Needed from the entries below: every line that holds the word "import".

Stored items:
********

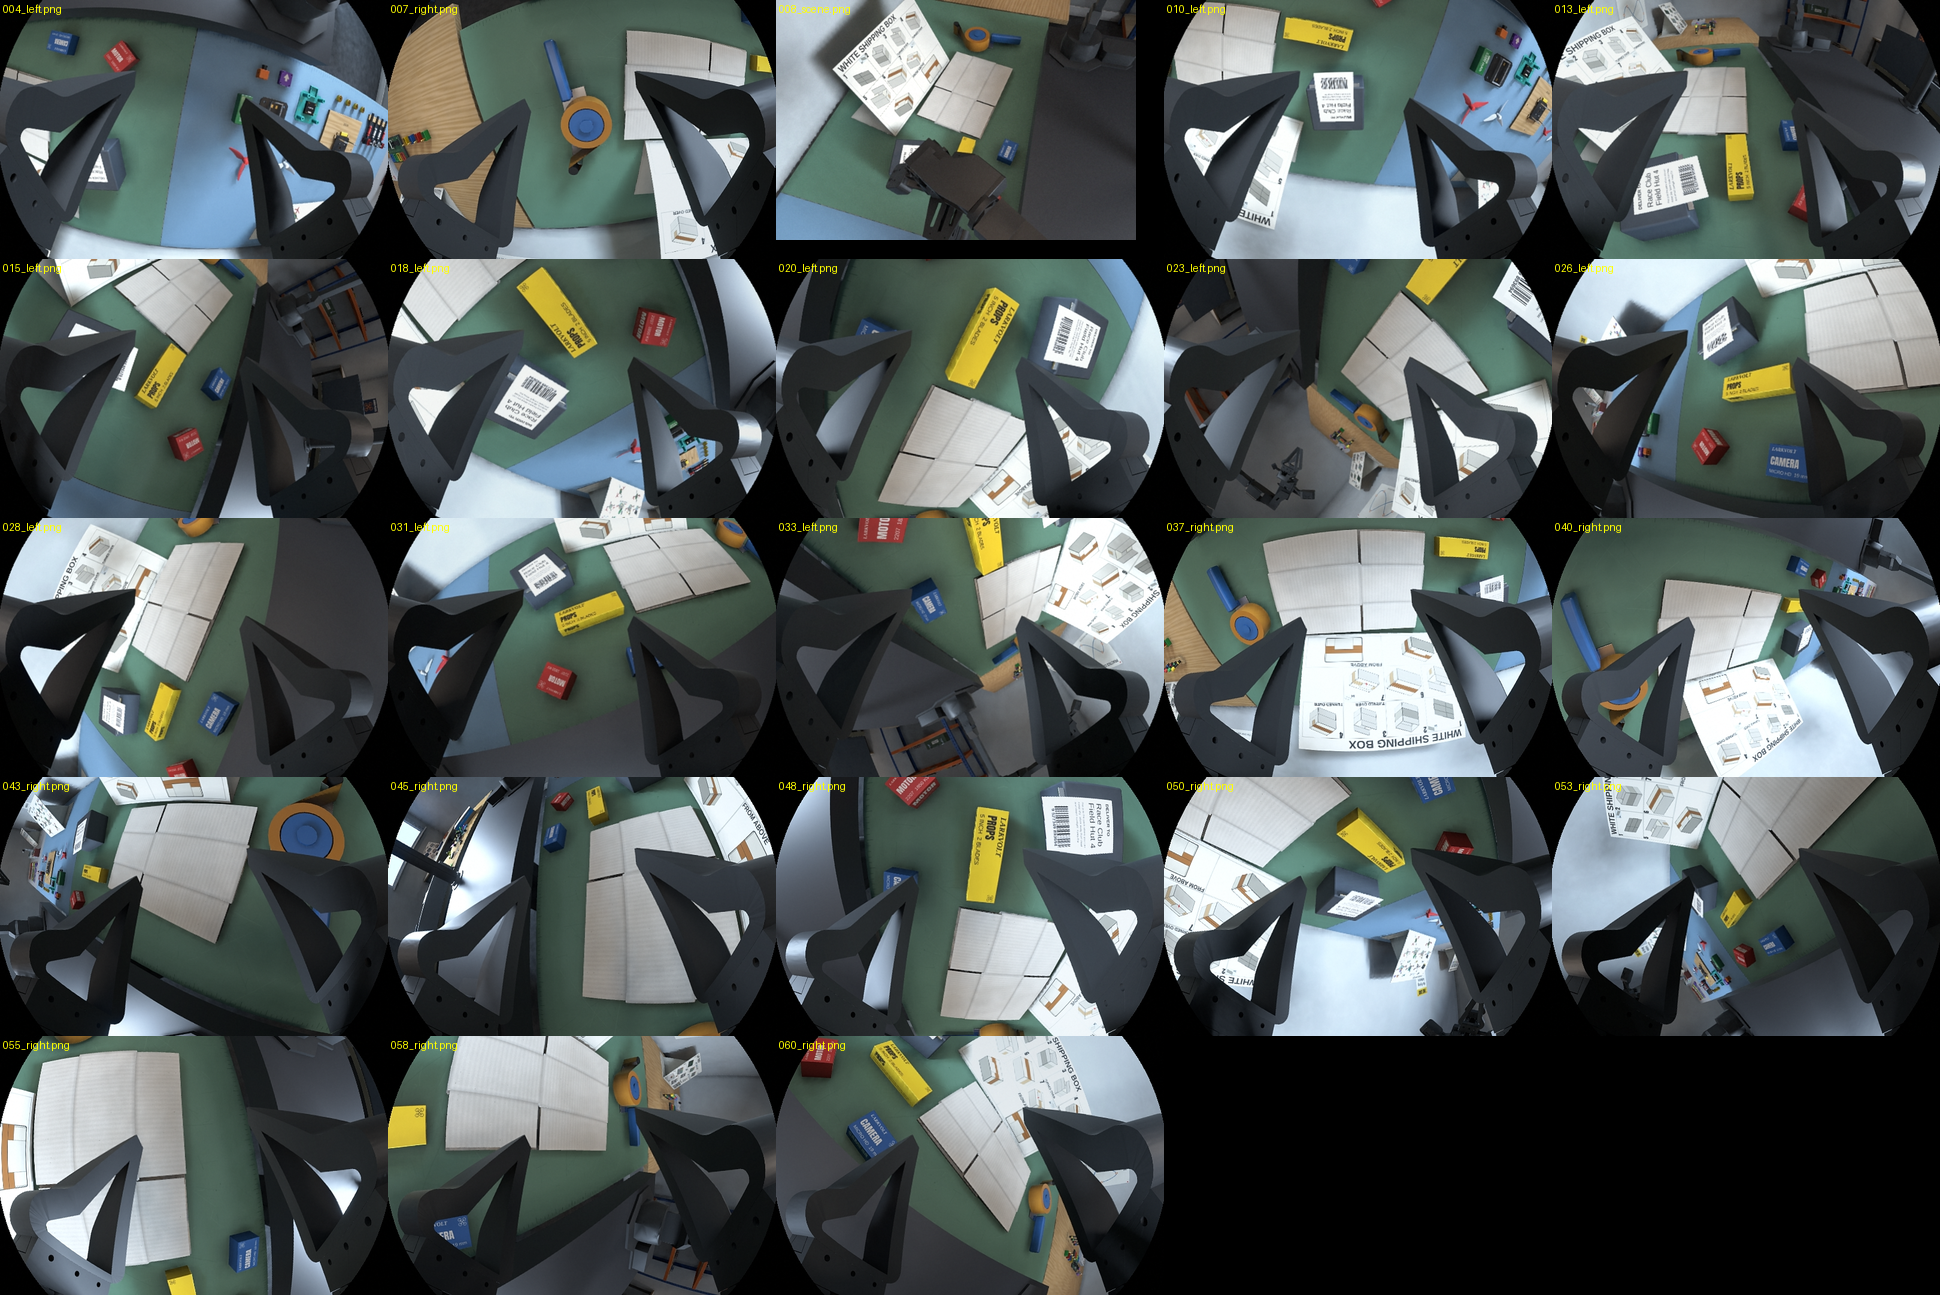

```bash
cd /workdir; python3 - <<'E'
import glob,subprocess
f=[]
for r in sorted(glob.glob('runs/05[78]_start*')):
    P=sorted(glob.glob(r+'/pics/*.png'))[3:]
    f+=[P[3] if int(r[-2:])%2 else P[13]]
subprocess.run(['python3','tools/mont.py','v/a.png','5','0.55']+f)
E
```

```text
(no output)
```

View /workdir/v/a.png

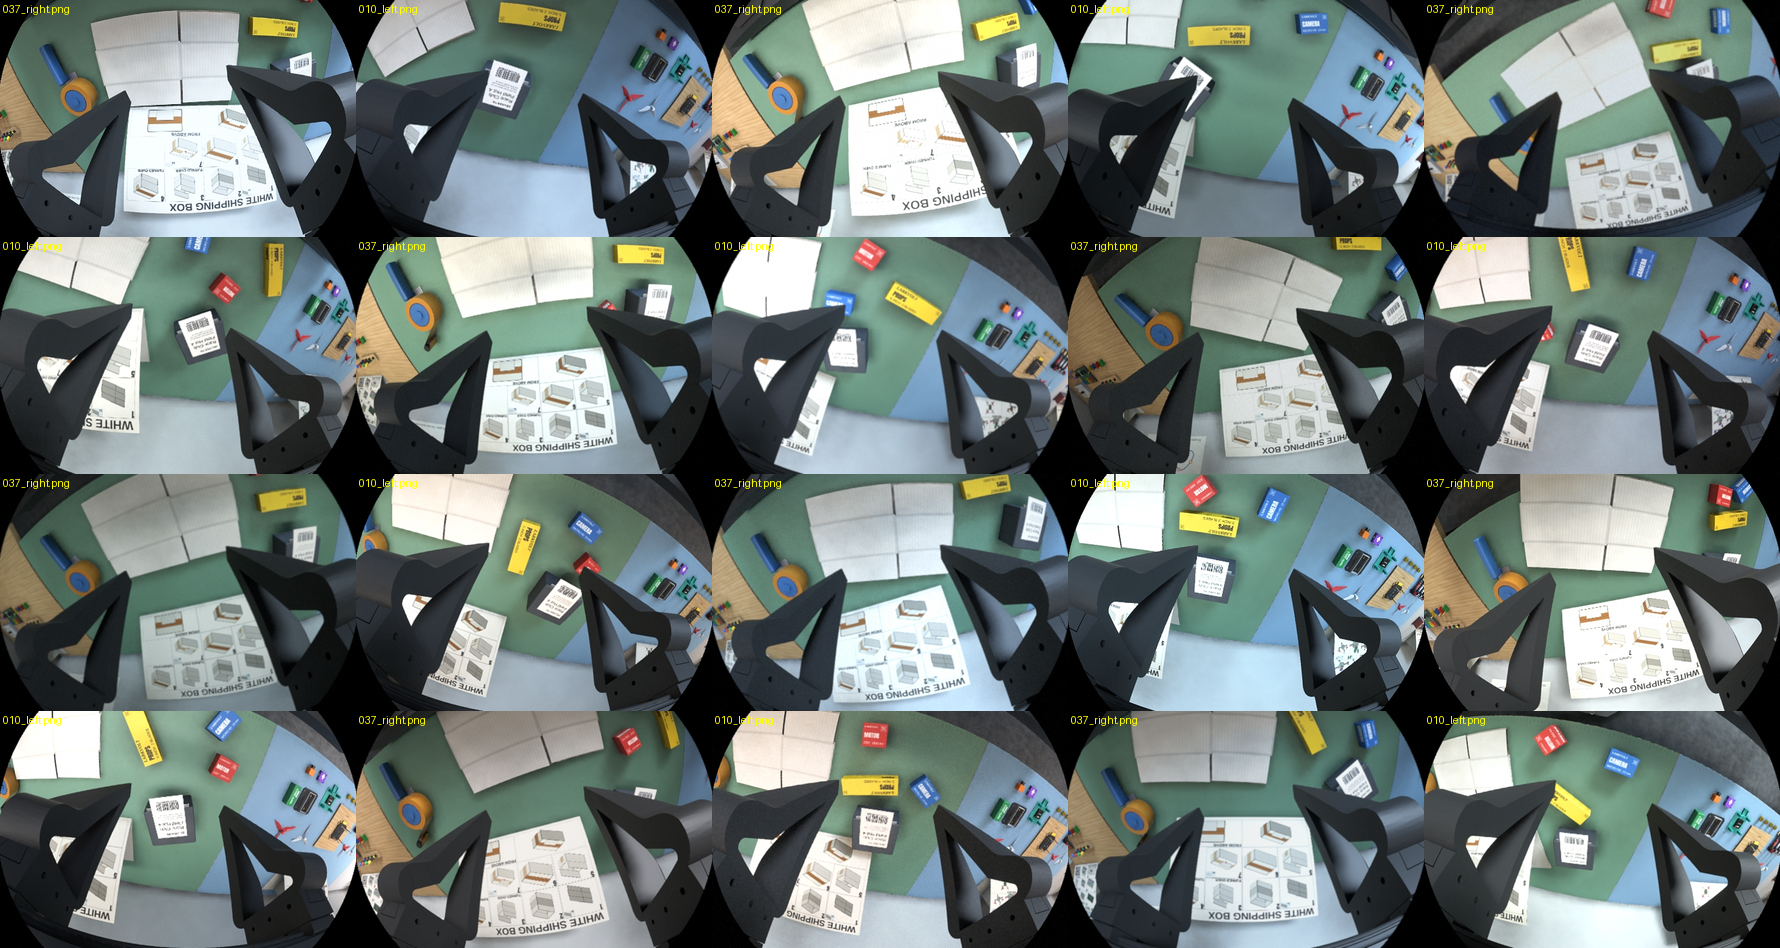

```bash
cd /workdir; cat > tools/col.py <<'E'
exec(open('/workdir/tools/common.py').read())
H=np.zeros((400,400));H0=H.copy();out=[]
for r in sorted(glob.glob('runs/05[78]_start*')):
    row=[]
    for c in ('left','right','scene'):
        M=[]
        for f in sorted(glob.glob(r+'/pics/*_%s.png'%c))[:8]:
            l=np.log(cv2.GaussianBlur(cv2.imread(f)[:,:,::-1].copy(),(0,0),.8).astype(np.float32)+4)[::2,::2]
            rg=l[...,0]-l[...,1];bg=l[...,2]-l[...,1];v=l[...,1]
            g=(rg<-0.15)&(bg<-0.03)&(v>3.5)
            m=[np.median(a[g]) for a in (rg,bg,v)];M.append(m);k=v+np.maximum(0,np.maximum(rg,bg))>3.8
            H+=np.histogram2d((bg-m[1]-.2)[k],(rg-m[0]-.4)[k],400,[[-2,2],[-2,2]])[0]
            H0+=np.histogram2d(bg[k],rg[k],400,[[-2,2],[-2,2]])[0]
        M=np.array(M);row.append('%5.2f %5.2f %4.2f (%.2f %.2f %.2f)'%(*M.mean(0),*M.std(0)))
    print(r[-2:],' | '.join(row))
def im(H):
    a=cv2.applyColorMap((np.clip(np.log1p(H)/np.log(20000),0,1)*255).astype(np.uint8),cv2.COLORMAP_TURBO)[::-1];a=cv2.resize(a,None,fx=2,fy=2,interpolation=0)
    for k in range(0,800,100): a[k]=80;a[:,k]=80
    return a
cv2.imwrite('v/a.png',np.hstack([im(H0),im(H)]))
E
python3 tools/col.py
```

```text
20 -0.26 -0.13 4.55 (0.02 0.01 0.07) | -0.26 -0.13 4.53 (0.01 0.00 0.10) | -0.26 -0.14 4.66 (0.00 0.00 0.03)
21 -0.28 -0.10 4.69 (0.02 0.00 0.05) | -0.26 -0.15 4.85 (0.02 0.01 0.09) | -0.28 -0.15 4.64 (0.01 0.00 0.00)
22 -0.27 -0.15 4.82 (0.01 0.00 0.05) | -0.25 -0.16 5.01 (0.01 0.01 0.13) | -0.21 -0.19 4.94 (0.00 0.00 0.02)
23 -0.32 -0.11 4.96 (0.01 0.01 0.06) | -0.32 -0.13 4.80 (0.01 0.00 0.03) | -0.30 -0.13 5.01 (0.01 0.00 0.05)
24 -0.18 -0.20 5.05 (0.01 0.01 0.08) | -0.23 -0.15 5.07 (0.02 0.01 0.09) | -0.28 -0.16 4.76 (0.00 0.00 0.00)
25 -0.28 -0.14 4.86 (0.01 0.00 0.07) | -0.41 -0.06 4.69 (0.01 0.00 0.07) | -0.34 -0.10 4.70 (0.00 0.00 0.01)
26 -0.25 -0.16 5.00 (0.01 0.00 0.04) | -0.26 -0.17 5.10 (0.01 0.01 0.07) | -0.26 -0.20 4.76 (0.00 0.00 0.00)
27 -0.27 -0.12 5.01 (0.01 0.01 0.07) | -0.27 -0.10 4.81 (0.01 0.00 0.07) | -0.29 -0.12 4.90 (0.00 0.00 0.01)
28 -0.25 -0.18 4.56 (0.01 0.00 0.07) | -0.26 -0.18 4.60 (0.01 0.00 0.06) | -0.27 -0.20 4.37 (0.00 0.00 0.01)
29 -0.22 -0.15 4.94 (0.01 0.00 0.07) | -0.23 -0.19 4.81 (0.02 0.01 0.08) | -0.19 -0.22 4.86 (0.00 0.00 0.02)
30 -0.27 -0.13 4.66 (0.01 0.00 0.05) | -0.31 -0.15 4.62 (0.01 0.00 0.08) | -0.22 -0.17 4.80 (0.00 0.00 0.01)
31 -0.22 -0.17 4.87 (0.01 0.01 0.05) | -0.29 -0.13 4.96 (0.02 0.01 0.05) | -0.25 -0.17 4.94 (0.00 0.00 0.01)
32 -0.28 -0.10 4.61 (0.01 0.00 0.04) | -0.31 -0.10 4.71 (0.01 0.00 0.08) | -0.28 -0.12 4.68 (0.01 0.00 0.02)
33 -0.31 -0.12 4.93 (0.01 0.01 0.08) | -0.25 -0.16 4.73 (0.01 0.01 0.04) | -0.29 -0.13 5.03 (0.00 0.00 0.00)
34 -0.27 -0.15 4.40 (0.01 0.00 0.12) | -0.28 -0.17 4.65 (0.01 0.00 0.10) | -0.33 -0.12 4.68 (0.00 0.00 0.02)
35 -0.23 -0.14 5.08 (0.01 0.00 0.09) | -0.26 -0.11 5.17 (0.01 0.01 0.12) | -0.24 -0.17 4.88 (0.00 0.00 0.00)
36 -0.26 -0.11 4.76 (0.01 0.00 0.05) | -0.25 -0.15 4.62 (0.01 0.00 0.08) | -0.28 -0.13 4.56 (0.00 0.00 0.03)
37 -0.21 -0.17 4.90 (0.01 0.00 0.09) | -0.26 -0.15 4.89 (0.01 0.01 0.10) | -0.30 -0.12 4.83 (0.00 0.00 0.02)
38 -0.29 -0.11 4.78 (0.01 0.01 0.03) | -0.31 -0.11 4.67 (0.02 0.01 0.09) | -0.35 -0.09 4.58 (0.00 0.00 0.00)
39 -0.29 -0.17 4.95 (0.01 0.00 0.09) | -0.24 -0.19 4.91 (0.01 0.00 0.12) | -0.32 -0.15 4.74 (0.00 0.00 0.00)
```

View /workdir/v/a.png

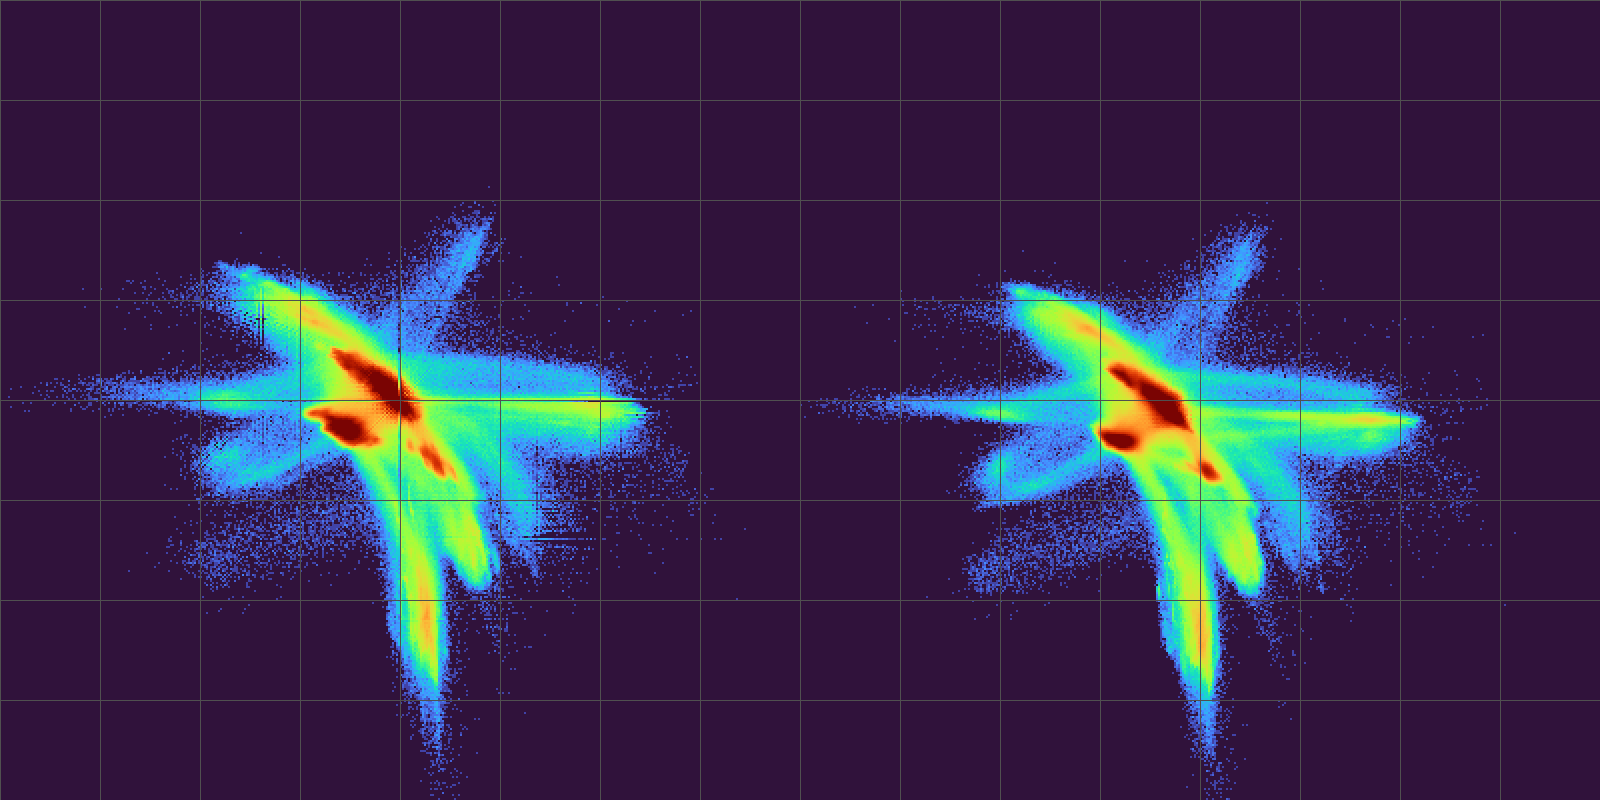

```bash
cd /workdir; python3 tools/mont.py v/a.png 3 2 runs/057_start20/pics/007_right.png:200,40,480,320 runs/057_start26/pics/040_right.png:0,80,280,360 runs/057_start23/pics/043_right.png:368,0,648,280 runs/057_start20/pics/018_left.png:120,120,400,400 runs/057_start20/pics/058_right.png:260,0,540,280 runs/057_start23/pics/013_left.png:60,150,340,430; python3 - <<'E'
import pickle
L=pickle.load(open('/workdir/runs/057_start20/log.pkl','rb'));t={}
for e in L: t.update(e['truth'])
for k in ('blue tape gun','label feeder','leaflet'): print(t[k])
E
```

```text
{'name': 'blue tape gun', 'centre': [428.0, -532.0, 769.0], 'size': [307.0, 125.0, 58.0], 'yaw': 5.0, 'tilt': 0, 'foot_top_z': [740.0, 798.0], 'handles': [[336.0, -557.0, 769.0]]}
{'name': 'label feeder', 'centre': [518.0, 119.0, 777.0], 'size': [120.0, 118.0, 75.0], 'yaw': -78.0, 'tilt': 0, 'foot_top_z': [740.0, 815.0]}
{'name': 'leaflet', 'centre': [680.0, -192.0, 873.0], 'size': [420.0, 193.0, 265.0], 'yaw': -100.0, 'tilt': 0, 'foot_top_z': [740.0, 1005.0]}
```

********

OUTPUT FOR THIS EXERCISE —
import glob,subprocess
import pickle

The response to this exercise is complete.